Most outsiders believe the bill has gotten stronger by the day but progressives are disappointed in the lack of provisions to prevent To Big To Fail and its lack of strict regulations of derivative trading. The Roosevelt Institute criticized people like me saying let's not make the perfect the enemy of the good, saying that Democrats filibustered FDR's first financial reform bill until the FDIC was created. Good point.

Hapless Harry will try again today for cloture because the legislative calender is getting tight.

Time's Up

Do yourselves a favor, read Eaarth: Making A Life On A Tough New Planet by Bill McKibben ( Times, 2010), who has written about climate change since they days it was called the "greenhouse effect". Living in Vermont, McKibben tries to outline how Americans may adapt to times of pitiless shortages and environmental catastrophes. It would be nice to call this book a jeremiad but unfortunately it's merely realistic reporting on how we have altered the global environment and virtually wrecked the conditions that sustained human civilization for 10,000 years. We are literally living on a different planet than all the generations who came before us. Now that planet has become harsh and life will become extremely hard.

As McKibben makes clear it is very likely I will live to see the day Lake Mead behind the Hoover Dam dries up completely and California and Southwestern America cease to have water. The first part of the book documents in sometimes excruciating detail what scientists are discovering around the world--the melting glaciers, the disappearing ice caps, the rapid acidizing of the oceans and the disappearance of oil supplies. He does a wonderful job in explaining how all these traumas to our ecosystem inter-relate and what their real-life consequences are.

McKibben reports on scientific meetings where papers are presented that argue that we have already passed the thresholds of carbon dioxide, where climate change is now irreversible. In fact, scientists are so alarmed because it no longer is gradual but changing at quantum levels every few years. In one poignant scene of a scientist presenting a paper in England demonstrating that the carbon emissions levels are actually twice what was projected, the scientist begs his audience to prove him wrong. They remained silent and stunned by his findings.To me what was surprising was McKibben description of how our impact on the environment has now created the natural conditions by which the earth itself is polluting with methane at a rate as fast as humans.

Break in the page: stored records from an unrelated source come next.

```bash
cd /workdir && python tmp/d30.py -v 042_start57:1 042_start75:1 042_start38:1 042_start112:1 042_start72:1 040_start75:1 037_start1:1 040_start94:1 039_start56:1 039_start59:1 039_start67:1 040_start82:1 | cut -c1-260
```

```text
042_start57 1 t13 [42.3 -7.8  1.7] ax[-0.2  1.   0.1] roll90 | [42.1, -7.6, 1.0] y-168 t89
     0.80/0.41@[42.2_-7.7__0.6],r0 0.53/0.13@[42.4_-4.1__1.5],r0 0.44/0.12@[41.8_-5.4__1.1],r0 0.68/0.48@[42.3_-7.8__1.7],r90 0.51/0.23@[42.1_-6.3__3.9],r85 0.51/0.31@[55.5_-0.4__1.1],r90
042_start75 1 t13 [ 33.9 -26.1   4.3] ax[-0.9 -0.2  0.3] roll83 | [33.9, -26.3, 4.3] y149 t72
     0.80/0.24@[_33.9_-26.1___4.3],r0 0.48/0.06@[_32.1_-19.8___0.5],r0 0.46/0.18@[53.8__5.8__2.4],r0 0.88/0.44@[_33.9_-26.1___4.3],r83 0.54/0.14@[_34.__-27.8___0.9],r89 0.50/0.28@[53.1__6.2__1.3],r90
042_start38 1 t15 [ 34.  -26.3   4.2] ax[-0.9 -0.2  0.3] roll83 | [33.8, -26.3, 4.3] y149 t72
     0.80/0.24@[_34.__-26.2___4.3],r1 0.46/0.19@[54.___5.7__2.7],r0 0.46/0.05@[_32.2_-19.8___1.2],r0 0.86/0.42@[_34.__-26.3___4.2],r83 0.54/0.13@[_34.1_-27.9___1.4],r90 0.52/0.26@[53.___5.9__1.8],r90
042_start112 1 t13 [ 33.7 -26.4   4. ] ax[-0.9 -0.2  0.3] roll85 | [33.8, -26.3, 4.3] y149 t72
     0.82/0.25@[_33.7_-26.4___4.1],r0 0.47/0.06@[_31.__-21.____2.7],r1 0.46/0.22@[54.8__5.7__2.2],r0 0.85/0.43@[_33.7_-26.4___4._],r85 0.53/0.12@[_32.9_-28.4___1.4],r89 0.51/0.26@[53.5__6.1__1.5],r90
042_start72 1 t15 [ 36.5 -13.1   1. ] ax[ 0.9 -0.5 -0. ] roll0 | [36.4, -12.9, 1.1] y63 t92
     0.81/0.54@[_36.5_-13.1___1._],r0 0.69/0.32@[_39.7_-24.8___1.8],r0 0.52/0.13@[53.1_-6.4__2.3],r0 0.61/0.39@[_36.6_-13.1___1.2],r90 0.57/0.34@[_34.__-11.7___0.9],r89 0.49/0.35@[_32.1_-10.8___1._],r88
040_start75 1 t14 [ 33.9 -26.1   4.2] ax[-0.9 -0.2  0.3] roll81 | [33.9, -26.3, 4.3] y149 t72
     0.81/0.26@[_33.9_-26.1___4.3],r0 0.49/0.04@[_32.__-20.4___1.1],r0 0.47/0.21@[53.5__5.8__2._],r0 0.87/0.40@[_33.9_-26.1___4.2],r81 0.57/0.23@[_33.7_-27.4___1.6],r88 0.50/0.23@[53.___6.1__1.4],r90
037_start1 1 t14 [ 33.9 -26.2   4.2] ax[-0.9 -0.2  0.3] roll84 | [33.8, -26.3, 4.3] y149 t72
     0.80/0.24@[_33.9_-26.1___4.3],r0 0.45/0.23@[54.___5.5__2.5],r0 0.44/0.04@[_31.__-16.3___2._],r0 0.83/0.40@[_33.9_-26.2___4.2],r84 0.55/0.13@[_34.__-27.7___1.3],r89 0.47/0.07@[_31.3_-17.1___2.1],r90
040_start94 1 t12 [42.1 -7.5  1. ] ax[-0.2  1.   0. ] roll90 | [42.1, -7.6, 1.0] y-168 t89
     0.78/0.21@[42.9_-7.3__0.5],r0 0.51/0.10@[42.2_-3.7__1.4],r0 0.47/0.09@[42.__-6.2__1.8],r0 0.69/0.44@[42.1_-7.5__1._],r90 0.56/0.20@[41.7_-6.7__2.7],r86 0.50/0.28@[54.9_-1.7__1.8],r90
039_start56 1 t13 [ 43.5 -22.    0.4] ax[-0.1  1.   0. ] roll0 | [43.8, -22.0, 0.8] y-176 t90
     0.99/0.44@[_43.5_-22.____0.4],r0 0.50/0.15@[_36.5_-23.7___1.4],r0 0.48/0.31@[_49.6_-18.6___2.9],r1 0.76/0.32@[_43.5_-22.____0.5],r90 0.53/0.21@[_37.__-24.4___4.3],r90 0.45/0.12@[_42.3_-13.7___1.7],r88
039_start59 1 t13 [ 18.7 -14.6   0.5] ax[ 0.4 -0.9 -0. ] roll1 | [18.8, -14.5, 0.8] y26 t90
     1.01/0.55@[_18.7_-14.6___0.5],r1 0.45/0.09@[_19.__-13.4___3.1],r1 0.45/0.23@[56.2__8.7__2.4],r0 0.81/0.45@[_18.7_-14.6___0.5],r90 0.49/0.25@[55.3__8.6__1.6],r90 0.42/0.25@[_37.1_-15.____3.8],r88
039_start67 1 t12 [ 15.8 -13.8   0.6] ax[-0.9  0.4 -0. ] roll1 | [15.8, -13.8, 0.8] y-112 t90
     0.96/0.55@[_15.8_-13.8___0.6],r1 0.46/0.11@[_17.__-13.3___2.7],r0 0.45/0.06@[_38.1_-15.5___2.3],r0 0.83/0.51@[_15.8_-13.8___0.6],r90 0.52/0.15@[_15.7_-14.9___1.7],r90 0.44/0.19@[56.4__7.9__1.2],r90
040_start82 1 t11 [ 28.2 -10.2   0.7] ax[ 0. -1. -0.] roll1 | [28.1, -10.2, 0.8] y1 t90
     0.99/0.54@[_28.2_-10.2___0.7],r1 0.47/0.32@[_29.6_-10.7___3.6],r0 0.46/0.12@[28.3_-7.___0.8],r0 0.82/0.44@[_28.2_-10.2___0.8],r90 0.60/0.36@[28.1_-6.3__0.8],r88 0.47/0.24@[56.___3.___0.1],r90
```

McKibben revisits the Club of Rome's Limits to Growth, which came out in the 1970s and reviews their different scenarios for economic growth. This was the first computer-driven analysis of a multi-variable model of economic growth ever produced. For that reason, it attracted the attention of wonks. As McKibben finds out, we actually chose--deliberately--the worst economic model for the past generation. A model that ramped up consumption, waste and indebtedness. He called it the 4 hour erection that Viagra ads warn men about. And if it's too big to fail, it already failed.

What surprised me was that in the 1970s, polls indicated that a plurality of Americans favored limiting economic growth. McKibben works through how economic growth became the mantra of both political parties even though we had already passed the year of peak American oil production and were running into peak global oil production last year.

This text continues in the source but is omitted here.